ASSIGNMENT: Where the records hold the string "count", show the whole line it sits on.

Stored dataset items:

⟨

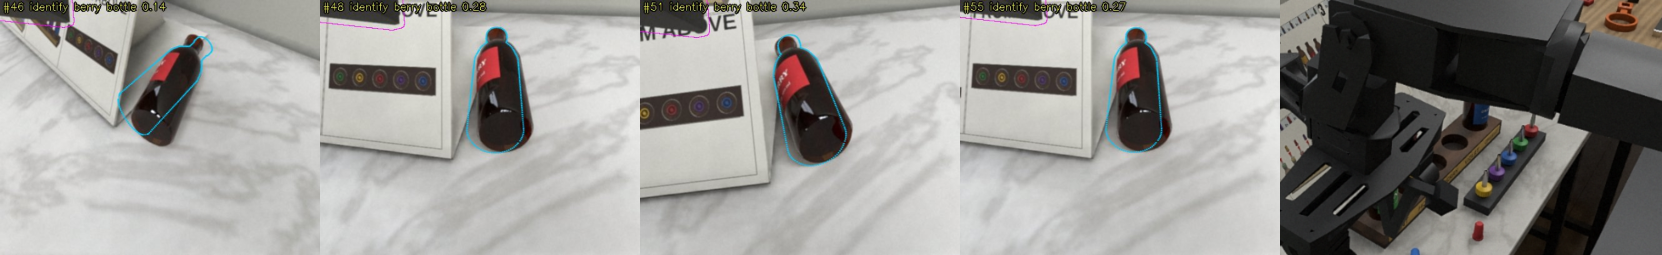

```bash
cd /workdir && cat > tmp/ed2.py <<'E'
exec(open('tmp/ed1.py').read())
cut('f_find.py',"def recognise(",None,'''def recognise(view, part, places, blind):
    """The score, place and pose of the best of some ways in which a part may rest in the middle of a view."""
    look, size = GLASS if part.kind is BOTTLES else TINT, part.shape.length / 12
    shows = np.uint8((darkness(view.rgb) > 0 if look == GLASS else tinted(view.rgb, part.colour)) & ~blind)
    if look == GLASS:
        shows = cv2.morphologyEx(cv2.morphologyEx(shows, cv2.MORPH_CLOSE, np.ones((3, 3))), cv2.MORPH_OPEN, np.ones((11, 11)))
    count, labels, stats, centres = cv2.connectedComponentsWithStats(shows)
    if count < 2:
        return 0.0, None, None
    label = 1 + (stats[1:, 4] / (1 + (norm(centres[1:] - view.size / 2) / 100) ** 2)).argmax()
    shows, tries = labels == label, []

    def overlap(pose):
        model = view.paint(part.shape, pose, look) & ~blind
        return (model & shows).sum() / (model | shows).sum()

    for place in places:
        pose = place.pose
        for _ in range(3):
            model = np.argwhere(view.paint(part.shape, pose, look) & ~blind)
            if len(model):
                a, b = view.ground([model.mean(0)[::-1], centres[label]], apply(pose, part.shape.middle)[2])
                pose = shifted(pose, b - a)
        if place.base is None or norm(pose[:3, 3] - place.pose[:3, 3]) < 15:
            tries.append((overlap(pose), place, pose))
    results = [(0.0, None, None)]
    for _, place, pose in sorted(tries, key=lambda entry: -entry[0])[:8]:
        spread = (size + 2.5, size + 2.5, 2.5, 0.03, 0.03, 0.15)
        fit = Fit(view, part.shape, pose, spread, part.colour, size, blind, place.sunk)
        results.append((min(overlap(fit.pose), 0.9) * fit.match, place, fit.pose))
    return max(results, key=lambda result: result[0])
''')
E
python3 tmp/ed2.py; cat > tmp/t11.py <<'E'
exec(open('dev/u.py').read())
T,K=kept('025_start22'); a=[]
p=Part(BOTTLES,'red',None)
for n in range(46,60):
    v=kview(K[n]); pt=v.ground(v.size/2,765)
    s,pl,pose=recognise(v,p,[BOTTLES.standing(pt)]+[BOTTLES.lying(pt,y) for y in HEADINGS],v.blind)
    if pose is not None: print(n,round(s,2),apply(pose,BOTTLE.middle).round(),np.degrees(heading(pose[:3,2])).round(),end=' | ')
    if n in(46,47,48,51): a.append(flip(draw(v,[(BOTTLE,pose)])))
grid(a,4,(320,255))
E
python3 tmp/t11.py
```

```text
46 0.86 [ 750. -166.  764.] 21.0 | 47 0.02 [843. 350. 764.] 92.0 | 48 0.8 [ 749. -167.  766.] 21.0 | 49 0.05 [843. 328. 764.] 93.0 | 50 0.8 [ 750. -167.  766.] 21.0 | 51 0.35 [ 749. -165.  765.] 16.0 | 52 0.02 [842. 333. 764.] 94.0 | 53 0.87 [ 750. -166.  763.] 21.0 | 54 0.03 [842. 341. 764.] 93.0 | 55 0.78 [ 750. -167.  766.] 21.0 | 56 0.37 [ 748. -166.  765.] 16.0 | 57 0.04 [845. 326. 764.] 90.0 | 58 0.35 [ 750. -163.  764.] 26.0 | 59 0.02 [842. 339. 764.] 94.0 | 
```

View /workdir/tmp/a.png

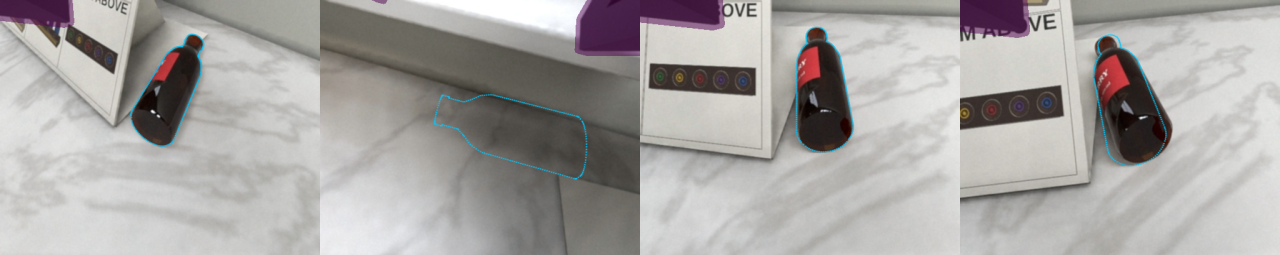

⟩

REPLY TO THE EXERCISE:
    count, labels, stats, centres = cv2.connectedComponentsWithStats(shows)
    if count < 2:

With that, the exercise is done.